Actually, Autor’s wage data probably understate how bad prospects are in big cities for people without college degrees. Rent and other costs of living are much higher in urban areas, meaning a paycheck doesn’t go nearly as far there. Jed Kolko, an economist at the job-search company Indeed, finds that when salaries are adjusted for local costs of living, the average worker actually makes less in New York City or Los Angeles than in Toledo, Ohio or Birmingham, Alabama:

Meanwhile, a map by the Hamilton Project at the Brookings Institution, a think tank, shows little variation in cost-of-living-adjusted wages across the U.S.

For college-educated workers, the picture is probably much different. Autor shows that these workers still get a huge pay raise by moving to dense areas—probably more than enough to overcome the increased cost of living.

Why are cities no longer lands of opportunity for middle-skilled workers and those without college degrees? The economic forces driving urbanization are changing, as the U.S. economy shifts from manufacturing to knowledge industries like software and finance.

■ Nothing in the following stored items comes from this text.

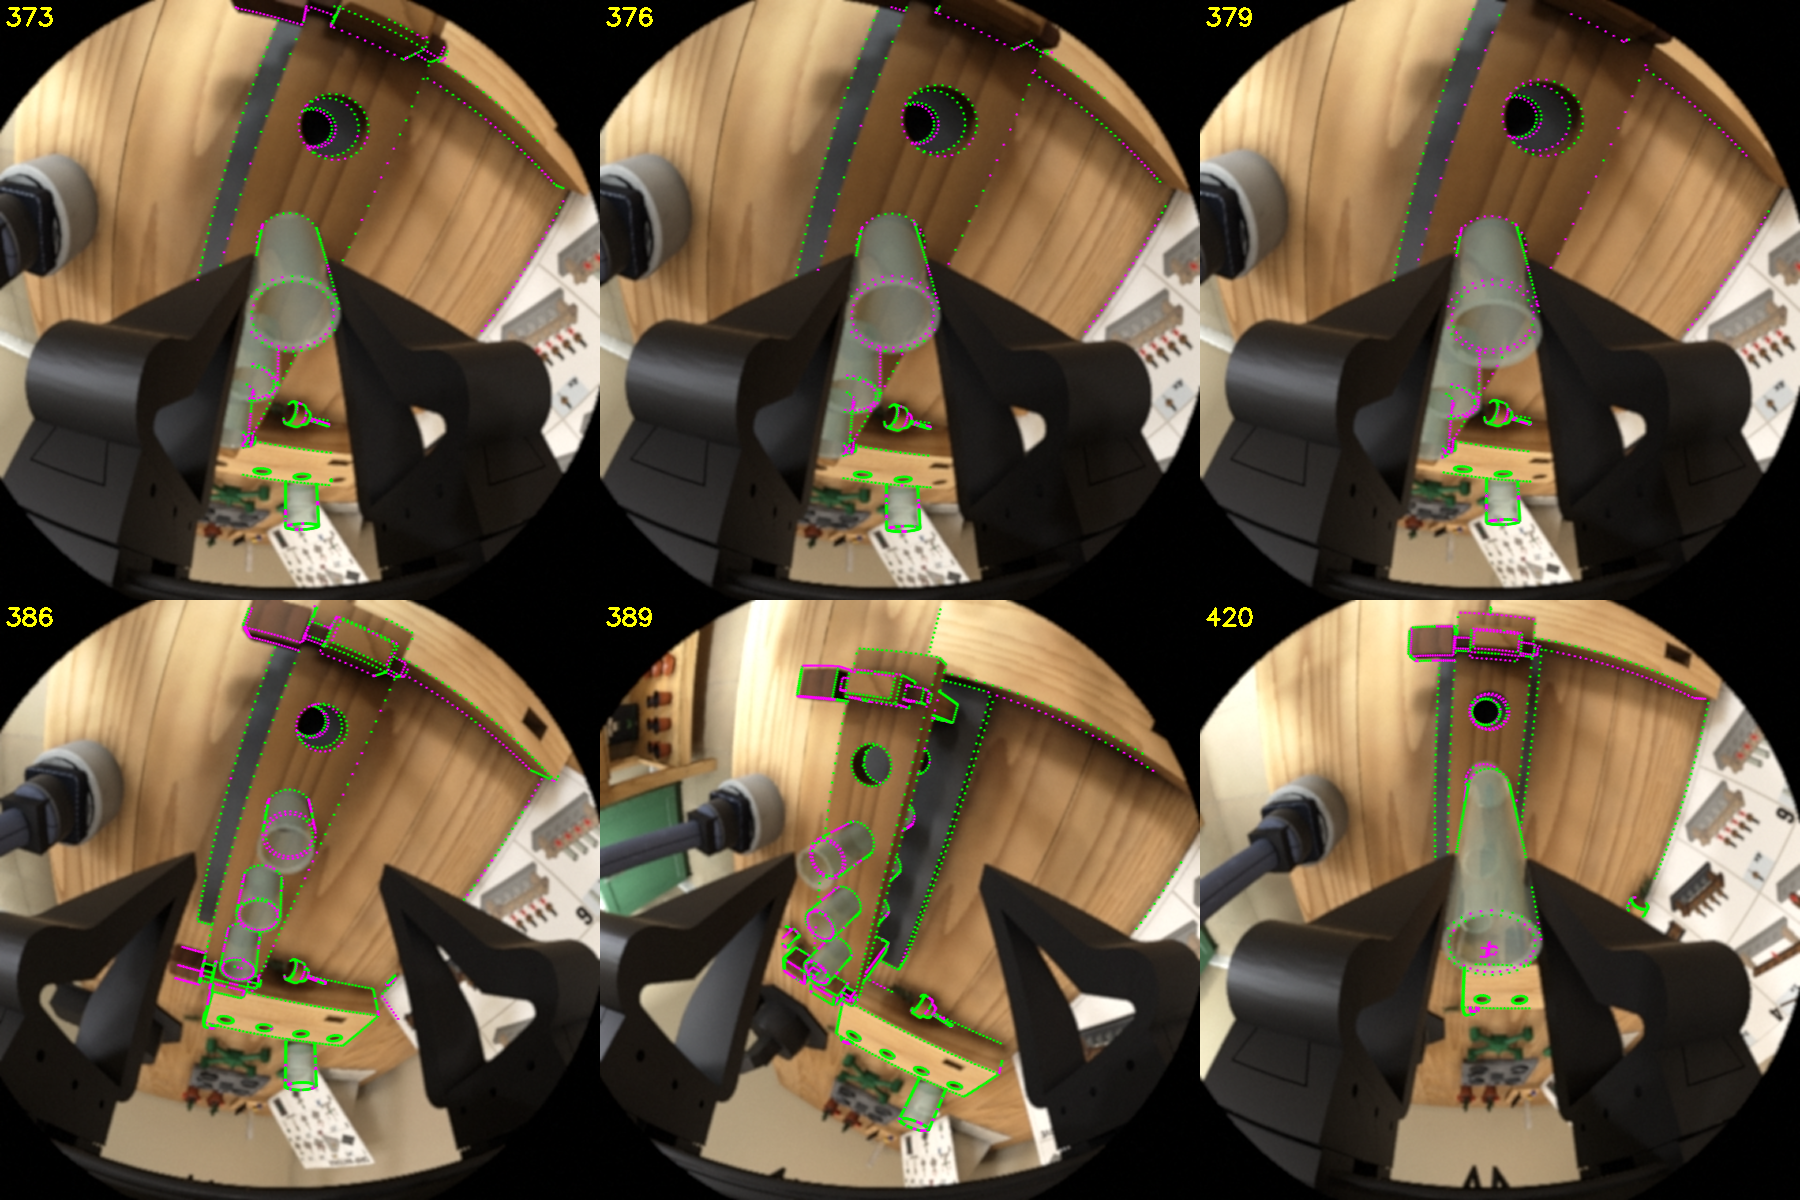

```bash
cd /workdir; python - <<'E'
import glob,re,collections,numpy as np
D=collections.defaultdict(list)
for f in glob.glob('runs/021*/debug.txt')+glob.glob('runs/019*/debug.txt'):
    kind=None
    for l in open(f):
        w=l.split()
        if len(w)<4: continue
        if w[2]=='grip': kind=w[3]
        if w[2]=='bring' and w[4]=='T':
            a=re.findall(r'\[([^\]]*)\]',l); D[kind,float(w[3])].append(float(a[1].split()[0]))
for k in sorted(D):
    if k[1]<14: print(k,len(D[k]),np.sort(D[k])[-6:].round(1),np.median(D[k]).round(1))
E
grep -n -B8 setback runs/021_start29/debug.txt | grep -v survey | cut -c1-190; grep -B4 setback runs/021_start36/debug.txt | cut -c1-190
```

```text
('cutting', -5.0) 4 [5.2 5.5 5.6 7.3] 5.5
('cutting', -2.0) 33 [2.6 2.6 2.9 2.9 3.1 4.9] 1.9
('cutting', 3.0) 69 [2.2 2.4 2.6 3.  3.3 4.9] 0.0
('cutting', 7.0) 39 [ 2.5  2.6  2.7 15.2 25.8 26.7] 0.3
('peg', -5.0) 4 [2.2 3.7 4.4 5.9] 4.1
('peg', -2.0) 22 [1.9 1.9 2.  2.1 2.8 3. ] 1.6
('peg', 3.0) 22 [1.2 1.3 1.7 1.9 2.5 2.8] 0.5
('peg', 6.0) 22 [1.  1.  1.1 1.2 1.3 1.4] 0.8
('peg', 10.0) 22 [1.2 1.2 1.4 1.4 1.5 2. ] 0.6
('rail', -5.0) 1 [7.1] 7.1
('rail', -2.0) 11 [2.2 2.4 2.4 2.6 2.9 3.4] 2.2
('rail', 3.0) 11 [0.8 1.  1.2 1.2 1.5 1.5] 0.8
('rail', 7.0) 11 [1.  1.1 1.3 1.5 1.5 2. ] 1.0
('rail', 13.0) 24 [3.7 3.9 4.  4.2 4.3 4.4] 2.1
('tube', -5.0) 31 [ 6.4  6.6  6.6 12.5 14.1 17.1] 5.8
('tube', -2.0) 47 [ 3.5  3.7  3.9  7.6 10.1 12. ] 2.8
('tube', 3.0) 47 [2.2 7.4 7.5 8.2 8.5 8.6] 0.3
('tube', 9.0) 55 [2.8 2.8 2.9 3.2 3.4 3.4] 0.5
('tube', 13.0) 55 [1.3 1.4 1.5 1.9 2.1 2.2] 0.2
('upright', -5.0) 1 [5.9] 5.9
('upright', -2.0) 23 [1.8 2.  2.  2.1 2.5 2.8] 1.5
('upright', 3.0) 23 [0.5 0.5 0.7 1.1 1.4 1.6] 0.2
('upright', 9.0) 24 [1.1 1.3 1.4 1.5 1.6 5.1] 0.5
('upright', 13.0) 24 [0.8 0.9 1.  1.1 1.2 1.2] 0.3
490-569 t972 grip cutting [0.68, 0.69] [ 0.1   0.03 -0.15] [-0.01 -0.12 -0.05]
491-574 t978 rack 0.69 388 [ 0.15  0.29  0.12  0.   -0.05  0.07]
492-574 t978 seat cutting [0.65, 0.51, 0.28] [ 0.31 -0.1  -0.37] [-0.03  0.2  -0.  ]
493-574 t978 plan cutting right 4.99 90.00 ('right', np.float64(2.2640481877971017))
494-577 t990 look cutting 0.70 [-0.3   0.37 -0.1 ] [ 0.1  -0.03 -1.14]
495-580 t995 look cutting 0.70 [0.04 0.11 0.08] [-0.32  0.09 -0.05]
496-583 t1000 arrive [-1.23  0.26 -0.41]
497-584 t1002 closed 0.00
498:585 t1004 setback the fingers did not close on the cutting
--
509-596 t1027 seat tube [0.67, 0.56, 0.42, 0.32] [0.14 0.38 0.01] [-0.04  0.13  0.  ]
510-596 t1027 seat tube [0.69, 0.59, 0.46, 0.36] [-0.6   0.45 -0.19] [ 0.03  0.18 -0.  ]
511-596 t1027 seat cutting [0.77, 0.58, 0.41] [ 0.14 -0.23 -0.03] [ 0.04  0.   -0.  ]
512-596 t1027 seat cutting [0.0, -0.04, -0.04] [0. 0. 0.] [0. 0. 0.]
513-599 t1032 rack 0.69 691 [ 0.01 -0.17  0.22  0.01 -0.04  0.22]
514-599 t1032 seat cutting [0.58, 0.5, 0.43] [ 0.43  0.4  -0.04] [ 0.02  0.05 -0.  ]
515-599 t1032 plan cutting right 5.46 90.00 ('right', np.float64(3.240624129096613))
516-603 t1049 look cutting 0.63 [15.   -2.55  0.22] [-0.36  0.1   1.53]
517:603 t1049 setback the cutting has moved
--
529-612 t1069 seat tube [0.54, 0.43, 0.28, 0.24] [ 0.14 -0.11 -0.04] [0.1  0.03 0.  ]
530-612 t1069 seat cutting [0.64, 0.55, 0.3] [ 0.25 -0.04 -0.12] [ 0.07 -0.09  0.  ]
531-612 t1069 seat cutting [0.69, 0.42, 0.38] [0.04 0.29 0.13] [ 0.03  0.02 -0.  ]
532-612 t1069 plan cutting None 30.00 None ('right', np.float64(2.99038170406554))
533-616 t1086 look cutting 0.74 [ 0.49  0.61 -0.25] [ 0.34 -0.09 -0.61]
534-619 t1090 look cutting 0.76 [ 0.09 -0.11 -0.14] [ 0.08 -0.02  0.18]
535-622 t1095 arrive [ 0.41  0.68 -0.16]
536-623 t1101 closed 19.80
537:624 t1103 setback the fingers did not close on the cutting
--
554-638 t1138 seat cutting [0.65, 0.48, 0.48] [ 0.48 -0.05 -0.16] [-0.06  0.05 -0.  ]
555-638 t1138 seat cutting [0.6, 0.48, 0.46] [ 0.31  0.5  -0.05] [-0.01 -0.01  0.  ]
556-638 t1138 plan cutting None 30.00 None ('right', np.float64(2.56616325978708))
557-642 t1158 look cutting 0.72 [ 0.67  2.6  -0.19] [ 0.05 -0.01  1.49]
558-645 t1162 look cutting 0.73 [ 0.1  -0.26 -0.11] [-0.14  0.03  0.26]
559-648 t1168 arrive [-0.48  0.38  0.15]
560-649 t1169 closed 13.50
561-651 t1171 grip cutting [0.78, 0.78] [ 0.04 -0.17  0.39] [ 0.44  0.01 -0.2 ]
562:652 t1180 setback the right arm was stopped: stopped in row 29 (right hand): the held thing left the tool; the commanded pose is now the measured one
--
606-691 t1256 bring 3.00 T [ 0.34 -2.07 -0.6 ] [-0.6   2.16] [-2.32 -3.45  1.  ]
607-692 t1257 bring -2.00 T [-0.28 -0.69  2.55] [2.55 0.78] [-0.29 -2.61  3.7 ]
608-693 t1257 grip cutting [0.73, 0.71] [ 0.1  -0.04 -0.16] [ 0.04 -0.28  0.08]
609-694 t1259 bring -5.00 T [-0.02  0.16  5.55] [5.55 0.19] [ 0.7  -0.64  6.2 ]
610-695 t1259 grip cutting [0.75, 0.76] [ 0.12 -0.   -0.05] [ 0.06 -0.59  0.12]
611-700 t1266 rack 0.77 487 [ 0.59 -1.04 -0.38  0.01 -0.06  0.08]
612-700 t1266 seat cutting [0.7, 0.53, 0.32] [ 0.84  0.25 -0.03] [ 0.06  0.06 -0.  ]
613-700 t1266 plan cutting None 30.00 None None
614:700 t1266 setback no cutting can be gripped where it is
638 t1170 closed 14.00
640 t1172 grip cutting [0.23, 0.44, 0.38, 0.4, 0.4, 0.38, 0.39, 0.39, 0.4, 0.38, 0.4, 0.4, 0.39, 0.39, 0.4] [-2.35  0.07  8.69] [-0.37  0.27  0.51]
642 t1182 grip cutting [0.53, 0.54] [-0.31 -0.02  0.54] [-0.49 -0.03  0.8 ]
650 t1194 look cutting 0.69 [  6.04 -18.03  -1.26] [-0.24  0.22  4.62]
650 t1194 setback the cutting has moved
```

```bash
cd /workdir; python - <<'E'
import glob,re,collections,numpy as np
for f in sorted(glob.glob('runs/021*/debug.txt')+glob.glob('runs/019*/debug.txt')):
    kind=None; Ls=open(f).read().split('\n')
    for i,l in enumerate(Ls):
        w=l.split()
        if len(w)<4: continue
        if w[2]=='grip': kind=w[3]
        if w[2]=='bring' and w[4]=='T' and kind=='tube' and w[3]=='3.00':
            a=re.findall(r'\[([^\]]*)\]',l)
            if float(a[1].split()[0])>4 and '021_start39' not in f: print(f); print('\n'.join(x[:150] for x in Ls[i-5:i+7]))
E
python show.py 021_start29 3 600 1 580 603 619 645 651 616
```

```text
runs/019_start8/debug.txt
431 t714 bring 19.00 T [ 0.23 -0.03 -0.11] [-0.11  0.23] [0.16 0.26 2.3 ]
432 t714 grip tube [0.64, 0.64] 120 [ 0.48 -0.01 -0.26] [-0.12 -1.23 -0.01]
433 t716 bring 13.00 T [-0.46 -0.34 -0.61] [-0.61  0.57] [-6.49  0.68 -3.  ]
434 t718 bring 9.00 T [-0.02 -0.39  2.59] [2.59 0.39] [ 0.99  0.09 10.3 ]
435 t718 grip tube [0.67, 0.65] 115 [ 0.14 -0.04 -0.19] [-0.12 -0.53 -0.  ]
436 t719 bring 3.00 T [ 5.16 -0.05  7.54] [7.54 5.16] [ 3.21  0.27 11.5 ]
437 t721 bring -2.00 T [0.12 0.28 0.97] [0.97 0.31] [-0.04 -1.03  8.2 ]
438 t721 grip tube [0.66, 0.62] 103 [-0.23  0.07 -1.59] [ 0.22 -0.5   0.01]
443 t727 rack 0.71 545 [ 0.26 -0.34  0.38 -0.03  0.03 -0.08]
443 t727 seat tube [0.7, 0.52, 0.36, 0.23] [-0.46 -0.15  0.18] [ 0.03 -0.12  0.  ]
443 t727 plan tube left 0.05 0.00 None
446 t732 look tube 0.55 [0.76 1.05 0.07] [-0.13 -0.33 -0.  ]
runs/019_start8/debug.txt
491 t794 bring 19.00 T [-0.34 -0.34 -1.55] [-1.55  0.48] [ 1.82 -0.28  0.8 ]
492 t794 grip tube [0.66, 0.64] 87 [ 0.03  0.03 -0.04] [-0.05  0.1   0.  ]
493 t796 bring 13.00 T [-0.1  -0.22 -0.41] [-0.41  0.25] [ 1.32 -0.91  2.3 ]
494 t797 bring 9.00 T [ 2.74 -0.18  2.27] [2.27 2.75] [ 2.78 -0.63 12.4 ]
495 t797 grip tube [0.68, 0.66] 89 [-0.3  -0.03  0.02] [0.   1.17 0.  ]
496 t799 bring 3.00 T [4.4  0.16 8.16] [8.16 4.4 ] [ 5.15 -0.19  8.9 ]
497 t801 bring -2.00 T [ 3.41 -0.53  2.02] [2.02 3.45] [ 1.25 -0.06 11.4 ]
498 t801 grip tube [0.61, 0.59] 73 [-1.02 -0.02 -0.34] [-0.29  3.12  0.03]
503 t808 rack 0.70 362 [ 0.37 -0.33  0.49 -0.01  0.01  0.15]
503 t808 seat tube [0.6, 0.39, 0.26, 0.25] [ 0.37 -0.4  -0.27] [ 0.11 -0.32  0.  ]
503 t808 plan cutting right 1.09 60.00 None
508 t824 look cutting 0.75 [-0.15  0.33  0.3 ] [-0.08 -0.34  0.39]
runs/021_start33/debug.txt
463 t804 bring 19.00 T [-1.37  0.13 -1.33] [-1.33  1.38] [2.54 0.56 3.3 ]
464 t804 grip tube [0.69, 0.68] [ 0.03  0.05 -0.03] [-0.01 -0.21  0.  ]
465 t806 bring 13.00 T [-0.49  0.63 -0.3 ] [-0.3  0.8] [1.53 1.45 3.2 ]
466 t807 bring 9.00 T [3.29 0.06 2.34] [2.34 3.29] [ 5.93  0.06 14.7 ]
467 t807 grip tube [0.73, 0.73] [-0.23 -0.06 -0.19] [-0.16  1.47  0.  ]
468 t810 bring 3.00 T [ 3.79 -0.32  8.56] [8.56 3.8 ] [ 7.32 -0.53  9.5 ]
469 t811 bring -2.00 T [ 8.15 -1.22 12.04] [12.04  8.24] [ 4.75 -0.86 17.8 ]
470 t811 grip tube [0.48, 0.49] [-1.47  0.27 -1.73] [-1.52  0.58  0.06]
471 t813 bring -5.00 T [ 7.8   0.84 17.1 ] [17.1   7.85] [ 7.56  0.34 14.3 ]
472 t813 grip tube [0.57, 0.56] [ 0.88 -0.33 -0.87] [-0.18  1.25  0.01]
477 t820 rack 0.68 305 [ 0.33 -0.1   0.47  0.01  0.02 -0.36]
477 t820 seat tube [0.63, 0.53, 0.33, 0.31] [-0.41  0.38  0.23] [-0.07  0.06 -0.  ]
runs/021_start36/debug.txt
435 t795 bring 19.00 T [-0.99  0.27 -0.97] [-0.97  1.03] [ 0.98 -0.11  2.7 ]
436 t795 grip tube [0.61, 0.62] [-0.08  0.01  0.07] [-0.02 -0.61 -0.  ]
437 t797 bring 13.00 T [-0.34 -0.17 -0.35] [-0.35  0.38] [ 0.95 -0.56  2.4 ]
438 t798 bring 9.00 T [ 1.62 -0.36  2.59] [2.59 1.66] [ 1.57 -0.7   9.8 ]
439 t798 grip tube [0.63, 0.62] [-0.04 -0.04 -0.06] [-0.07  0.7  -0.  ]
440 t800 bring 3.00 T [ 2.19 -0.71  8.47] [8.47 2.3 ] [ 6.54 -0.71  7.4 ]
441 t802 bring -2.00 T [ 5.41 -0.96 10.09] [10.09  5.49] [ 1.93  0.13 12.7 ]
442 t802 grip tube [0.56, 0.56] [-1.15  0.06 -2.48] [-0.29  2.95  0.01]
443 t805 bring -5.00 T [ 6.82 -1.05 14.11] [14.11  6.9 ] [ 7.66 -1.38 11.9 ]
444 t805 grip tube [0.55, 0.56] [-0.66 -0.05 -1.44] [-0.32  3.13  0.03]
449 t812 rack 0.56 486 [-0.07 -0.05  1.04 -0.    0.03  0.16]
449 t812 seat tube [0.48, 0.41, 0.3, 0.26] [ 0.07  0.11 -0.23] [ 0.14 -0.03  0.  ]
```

Some of this can be explained by virtue of the two basic economic reasons for cities to exist in a modern economy—agglomeration, and clustering. Agglomeration refers to the tendency of businesses of all types, but especially manufacturers, to locate near each other. This happens because employers want to be near to employees, who want to be near to the businesses they work for and buy goods from. The result is a city with lots of different industries.

Clustering, on the other hand, refers to the tendency of companies within a single industry, such as technology, to want to be near each other. Clustering effects are much stronger in knowledge-based industries like tech and finance, because ideas are their lifeblood, and workers who live near each other tend to share ideas with each other (and with various different employers). Clustering also arises because of the need for employers to have access to a deep pool of skilled workers. These are the forces that power Silicon Valley and other tech clusters.

As the U.S. economy has transferred manufacturing overseas or automated it, and as consumers have moved from buying more physical goods to buying more digital goods and services, agglomeration has become less important relative to clustering. The smokestack cities of the last century have given way to tech hubs and financial centers. Economist Enrico Moretti has documented this development in great detail in his book The New Geography of Jobs. This shift can probably explain many of the trends Autor observes.

So what’s to be done in order to help mid-skilled and non-college workers live decent, middle-class lives? And how can the emerging divide between small towns and big cities be arrested or mitigated? Moretti’s idea, which has been echoed by some urban development activist groups, is to build lots more housing in cities, driving down rents and making cities more livable for everyone. Another idea is to use research universities to revitalize flagging regions by dispersing knowledge workers to less-populated areas.

But in the end, the government may simply have to step in and intervene on behalf of the services class. Wage subsidies, government health care, income support, portable pensions, pro-union policies, and various other incentives for higher wages can be deployed to make today’s low-skilled jobs more like the good office and factory jobs of yesteryear. The alternative may be to watch non-college workers and small towns fall further behind.